A previsão é de que Léo exerça o mandato de deputado estadual por 90 dias. Os últimos 30 dias deverão ser exercidos pela segunda suplente do partido, a professora Zuleide (Psol), atual secretária de direitos humanos do Crato.

Léo Suricate conversou com O POVO ainda no gabinete do deputado Renato Roseno(Foto: Lorena Frota/O POVO)
Foto: Lorena Frota/O POVO Léo Suricate conversou com O POVO ainda no gabinete do deputado Renato Roseno

Com uma linguagem simples, bem-humorada e popular, o jovem ativista, produtor de conteúdo digital e um dos criadores do personagem Suricate Seboso recebeu 22.466 votos nas eleições de 2022 e ficou na suplência do Partido Socialismo e Liberdade (Psol).

No mesmo ano, Léo Suricate, que tem um vasto repertório social e trajetória de luta por habitação, foi convidado a integrar a equipe de transição do governo Lula (PT) e compôs o Grupo de Trabalho (GT) da área de Cidades.

“Cada pessoa trazia um resumão de coisas pra debater, problemas.
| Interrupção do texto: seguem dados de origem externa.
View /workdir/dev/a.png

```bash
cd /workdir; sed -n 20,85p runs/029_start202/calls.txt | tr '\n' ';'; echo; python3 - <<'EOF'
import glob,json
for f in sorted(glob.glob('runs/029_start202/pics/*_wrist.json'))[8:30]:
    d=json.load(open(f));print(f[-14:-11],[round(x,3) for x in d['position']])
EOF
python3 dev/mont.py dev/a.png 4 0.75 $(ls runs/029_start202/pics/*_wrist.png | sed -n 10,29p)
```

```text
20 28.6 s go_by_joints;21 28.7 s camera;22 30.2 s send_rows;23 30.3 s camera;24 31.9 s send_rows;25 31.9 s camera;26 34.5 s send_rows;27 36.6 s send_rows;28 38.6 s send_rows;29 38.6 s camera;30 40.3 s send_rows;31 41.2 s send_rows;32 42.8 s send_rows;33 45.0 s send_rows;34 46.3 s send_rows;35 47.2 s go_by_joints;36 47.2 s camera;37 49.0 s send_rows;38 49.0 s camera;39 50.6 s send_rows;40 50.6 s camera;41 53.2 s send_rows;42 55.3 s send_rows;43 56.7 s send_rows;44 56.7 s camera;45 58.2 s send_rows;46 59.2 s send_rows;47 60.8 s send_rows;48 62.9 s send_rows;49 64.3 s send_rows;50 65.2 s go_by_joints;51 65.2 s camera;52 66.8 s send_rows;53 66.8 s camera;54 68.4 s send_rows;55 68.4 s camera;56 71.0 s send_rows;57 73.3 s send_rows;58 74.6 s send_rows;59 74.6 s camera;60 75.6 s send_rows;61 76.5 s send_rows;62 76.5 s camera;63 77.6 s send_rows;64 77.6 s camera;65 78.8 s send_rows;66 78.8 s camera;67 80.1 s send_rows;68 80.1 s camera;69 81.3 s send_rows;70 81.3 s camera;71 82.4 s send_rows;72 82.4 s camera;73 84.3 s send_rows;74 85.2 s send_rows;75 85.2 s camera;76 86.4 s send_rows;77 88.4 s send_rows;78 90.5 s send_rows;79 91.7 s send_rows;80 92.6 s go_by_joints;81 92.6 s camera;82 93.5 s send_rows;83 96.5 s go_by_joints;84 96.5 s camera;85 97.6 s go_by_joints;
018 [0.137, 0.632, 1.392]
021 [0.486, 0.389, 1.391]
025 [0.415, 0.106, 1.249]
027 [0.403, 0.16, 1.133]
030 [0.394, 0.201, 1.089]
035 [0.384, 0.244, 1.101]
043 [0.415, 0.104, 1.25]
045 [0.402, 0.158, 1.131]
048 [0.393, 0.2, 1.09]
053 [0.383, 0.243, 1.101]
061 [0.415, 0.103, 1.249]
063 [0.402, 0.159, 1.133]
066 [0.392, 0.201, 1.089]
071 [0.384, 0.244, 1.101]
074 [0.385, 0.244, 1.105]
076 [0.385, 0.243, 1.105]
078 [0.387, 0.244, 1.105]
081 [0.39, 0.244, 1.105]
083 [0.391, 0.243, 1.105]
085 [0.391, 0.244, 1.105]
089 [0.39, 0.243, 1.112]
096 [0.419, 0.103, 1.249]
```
Tava todo mundo pronto para reconstruir o País mesmo. Foram várias pautas, desde as ciclofaixas às moradias. E eu levei minhas experiências daqui sobre conjuntos habitacionais”, narrou às Páginas Azuis do O POVO em 2023.

Léo Suricate é artista, diretor, criador de conteúdo e ativista cearense(Foto: FCO FONTENELE)
Foto: FCO FONTENELE Léo Suricate é artista, diretor, criador de conteúdo e ativista cearense

Mas a política entrou na vida desse jovem muito antes de assumir a responsabilidade de legislar. Foi de forma orgânica, como uma extensão da luta pelos direitos básicos.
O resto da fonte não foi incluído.